Saudaraku, ini adalah satu dari sekian kisah yang patut kita renungkan. Betapa kita telah lupa akan asal kita, Sang Maha Pencipta. Nikmatnya dunia yang senantiasa membelai mesra telah membuat kita melupakan kewajiban kita, lupa untuk apa kita diciptakan. Betapa masih sucinya seorang anak kecil dibanding kita yang telah berlumur dosa, namun masih saja membusungkan dada di atas bumi Allah SWT.
Saudaraku, saat mobil mewah dan mulus yang kita miliki tergores, goresannya bagai menyayat hati kita. Saat kita kehilangan handphone di tengah jalan, separuh tubuh ini seperti hilang bersama barang kebanggaan kita tersebut. Saat orang mengambil secara paksa uang kita, seolah terampas semua harapan.
Tetapi saudaraku, tak sedikitpun keresahan dalam hati saat kita melakukan perbuatan yang melanggar perintah Allah, kita masih merasa tenang meski terlalu sering melalaikan shalat, kita masih berdiri tegak dan sombong meski tak sedikitpun infak dan shodaqoh tersisihkan dari harta kita, meski disekeliling kita anak-anak yatim menangis menahan lapar.

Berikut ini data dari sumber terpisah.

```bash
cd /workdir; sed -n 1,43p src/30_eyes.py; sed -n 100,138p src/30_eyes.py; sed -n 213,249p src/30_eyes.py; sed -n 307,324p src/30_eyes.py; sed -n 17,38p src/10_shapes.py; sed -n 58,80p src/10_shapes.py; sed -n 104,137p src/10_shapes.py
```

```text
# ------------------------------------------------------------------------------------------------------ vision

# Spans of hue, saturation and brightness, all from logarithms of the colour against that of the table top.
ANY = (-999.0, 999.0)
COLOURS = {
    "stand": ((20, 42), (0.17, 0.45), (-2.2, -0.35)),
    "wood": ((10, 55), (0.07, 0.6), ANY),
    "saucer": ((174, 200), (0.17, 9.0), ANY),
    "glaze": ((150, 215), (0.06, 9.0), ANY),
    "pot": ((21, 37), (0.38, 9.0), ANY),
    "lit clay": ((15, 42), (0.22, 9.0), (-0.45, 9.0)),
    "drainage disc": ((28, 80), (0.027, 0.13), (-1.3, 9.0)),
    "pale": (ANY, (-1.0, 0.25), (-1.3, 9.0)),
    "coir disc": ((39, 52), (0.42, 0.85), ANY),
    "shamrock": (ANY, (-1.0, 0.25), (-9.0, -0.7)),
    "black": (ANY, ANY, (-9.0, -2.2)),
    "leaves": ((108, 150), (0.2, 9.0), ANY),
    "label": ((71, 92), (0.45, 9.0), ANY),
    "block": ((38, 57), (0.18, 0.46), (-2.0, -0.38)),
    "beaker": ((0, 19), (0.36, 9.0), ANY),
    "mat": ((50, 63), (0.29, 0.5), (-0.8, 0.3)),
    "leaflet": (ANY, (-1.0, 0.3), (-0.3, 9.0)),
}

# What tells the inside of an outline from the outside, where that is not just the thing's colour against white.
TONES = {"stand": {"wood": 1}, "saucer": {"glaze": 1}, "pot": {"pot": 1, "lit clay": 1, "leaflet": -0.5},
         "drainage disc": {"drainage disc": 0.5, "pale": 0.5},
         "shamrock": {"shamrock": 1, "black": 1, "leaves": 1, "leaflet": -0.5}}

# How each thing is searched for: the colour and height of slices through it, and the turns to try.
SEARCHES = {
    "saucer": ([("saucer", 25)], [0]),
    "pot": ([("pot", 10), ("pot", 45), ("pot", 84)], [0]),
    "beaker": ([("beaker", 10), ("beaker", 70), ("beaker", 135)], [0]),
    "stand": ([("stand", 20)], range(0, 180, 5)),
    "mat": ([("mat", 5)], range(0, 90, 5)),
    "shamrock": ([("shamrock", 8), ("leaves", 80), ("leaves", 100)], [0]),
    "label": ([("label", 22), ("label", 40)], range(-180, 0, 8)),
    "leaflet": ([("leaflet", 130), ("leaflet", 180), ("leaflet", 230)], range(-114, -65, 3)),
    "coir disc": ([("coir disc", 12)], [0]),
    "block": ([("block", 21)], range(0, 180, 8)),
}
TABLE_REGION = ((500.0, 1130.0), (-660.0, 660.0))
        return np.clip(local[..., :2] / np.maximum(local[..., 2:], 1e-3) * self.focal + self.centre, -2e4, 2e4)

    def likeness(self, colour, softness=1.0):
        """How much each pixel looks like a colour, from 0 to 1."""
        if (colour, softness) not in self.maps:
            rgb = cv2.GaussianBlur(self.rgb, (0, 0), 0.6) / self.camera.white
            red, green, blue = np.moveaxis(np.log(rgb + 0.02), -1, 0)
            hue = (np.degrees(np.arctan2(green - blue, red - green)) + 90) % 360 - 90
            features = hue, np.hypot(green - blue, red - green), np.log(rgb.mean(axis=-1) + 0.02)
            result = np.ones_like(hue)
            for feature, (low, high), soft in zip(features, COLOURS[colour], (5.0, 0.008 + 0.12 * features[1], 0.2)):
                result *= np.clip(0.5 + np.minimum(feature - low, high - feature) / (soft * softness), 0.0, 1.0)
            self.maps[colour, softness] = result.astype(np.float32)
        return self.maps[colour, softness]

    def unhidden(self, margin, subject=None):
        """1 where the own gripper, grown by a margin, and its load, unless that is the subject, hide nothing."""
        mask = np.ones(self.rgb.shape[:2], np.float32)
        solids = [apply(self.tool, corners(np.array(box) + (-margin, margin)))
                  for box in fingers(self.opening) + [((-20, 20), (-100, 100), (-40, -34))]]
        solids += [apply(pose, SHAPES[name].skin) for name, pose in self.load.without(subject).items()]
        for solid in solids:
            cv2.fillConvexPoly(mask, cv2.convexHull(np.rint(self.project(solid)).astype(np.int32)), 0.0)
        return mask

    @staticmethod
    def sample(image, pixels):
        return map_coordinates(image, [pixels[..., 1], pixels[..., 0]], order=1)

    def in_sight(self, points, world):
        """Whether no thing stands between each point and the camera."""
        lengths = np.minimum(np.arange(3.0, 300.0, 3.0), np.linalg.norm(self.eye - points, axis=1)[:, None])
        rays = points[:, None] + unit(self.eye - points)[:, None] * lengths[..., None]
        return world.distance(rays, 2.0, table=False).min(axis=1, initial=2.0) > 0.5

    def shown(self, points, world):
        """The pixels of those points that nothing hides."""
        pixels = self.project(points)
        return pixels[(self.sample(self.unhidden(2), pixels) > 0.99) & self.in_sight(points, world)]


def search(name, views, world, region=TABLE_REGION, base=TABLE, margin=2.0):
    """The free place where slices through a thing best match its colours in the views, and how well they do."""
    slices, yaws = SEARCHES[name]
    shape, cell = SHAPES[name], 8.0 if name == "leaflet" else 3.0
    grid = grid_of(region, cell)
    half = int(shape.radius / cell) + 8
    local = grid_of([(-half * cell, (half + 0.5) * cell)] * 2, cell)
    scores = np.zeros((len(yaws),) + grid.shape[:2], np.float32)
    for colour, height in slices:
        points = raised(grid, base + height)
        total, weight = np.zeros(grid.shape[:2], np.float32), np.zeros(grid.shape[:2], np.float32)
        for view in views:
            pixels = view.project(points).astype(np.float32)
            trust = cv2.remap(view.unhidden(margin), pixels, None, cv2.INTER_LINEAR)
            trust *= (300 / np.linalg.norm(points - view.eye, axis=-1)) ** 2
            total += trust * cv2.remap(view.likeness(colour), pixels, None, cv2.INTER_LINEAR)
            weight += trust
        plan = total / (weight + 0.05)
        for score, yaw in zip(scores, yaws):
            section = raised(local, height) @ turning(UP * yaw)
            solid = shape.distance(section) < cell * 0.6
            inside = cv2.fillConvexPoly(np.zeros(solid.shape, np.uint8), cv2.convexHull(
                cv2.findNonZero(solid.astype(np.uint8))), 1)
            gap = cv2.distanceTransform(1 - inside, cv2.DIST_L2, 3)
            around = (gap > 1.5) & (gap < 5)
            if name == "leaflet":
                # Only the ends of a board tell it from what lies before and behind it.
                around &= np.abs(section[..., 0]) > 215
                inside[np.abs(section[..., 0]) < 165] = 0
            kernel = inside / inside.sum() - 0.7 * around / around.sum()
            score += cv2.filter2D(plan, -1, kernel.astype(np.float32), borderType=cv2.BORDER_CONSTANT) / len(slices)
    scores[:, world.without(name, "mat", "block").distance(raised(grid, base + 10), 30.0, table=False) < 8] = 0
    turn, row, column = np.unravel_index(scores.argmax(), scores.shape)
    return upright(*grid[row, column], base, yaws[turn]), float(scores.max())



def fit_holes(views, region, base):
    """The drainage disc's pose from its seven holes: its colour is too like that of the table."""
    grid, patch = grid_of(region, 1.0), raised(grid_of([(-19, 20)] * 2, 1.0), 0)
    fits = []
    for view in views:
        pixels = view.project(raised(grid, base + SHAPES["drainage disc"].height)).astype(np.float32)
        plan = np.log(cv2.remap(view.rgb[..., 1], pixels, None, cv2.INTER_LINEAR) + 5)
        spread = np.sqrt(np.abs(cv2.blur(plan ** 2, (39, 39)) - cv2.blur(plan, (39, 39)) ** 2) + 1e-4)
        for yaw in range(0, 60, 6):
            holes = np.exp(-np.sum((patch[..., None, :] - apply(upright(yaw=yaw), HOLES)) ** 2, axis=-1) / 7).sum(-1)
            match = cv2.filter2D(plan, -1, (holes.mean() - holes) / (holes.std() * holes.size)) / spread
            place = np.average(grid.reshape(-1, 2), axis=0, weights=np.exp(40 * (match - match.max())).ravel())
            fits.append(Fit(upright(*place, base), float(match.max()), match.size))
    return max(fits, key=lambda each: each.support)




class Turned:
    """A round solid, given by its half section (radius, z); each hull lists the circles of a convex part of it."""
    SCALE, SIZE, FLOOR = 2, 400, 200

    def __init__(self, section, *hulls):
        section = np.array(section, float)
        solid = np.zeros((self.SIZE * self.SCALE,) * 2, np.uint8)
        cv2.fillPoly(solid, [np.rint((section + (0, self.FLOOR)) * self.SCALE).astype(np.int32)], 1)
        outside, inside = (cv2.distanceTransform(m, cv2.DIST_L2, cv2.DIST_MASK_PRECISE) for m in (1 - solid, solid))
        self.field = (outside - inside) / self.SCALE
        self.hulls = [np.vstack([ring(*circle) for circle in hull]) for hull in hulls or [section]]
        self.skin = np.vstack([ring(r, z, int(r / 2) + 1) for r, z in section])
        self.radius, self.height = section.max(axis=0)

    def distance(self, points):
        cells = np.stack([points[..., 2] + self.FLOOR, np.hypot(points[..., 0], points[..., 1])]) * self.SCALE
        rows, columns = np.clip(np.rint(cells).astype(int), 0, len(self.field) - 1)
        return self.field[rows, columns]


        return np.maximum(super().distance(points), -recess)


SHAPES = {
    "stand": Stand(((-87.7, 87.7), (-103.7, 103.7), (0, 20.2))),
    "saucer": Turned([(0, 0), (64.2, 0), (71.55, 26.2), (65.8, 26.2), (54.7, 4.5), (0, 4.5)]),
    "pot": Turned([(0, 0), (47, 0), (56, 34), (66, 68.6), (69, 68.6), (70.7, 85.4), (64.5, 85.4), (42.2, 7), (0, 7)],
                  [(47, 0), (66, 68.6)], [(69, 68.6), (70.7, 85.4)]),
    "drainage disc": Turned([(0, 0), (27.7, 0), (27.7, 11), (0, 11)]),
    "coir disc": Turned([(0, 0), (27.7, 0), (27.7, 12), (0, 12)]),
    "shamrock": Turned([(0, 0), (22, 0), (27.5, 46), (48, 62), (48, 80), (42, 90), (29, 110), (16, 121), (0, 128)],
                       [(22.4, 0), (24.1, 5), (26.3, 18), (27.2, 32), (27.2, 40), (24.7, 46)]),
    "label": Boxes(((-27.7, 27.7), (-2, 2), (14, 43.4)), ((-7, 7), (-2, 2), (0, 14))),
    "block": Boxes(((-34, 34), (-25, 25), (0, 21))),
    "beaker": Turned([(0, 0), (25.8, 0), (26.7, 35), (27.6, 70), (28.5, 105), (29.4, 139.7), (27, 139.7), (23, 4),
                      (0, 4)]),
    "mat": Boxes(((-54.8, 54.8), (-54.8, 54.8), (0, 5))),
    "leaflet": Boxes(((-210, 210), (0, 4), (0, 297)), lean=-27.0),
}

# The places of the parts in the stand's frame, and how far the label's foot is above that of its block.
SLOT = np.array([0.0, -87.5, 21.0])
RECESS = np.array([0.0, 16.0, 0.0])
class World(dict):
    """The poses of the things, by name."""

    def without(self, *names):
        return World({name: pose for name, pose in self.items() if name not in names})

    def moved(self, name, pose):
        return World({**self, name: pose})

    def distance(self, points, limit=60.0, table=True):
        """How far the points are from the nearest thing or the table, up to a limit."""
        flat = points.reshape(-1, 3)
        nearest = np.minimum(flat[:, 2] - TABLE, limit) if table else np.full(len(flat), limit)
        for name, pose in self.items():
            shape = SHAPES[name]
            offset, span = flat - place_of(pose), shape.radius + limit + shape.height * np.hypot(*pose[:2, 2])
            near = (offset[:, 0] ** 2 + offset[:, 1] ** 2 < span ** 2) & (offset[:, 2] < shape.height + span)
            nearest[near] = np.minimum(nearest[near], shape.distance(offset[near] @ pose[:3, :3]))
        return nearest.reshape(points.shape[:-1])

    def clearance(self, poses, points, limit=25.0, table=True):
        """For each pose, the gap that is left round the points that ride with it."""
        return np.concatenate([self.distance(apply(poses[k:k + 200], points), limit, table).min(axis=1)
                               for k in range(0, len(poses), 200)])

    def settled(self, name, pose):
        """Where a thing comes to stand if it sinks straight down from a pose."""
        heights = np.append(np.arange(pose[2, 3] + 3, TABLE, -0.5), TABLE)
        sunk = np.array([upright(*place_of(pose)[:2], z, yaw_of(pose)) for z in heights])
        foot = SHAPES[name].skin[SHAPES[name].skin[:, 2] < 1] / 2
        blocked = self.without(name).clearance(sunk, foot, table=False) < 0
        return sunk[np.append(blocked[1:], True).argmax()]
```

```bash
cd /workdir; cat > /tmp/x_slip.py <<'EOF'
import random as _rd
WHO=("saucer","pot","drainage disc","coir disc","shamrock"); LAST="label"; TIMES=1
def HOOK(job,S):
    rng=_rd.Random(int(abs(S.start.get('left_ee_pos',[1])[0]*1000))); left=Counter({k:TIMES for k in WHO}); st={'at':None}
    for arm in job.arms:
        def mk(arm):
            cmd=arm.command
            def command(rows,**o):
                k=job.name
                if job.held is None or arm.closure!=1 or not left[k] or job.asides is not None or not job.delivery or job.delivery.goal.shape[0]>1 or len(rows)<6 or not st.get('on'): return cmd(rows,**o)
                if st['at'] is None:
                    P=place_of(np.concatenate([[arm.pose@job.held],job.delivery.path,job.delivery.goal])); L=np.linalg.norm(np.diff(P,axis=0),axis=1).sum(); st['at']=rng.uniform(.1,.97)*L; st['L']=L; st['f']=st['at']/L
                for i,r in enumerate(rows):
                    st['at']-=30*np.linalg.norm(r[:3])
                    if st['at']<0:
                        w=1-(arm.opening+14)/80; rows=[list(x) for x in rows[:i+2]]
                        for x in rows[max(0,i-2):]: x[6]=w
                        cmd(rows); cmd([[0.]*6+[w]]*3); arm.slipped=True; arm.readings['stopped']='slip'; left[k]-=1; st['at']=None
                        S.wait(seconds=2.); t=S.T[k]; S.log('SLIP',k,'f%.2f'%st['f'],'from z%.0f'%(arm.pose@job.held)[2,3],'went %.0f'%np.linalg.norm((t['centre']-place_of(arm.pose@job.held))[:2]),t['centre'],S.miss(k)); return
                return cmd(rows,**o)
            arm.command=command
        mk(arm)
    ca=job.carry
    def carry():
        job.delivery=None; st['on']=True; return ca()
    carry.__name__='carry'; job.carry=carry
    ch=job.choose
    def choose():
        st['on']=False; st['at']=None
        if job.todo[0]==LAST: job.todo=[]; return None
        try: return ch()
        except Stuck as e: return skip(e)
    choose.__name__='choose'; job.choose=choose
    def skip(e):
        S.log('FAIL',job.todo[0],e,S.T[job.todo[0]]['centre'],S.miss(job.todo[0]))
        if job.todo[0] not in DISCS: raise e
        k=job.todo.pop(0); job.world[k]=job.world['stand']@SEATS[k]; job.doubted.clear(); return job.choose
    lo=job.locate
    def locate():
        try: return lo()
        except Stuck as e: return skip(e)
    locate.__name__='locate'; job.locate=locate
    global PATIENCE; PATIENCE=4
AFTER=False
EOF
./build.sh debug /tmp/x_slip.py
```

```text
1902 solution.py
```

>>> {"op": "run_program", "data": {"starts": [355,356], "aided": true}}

Saudaraku, kata-kata kotor dan dampratan seketika keluar tatkala sebuah mobil yang melaju kencang menciprati pakaian bersih kita. Enggan dan malu kita menggunakan pakaian yang terkena noda tinta meski setitik dan kita akan tanggalkan pakaian-pakaian yang robek, bolong dan menggantinya dengan yang baru.
Tetapi saudaraku, kita tak pernah ambil pusing dengan tumpukan dosa yang mengotori tubuh ini, kita tak pernah merasa malu berjalan meski wajah kita penuh noda kenistaan, kita pun tak pernah tahu bahwa titik-titik hitam terus menyerang hati ini hingga saatnya hati kita begitu pekat, dan kitapun tak pernah mencoba memperbaharuinya.
Saudaraku, kita merasa tidak dihormati saat teguran dan sapaan kita tidak didengarkan, hati ini begitu sakit jika orang lain mengindahkan panggilan kita, terkadang kita kecewa saat orang lain tidak mengenali kita meski kita seorang pejabat, pengusahan, kepala pemerintahan, tokoh masyarakat bahkan orang terpandang, kita sangat khawatir kalau-kalau orang membenci kita, dan berat rasanya saat orang-orang meninggalkan kita.
Tetapi juga saudaraku, tidak jarang kita abaikan nasihat orang, begitu sering kita tak mempedulikan panggilan adzan, tak bergetar hati ini saat lantunan ayat-ayat Allah terdengar di telinga. Dengan segala kealpaan dan kekhilafan, kita tak pernah takut jika Allah Yang Maha Menguasai segalanya membenci kita dan memalingkan wajah-Nya, kita pun tak pernah mau tahu, Baginda Rasulullah mengenali kita atau tidak di Padang Masyhar nanti. Kita juga tak peduli melihat diri ini jauh dari kumpulan orang-orang sholeh dan beriman. Saudaraku, tanyakan dalam hati kita masing-masing, ada apa dengan kita?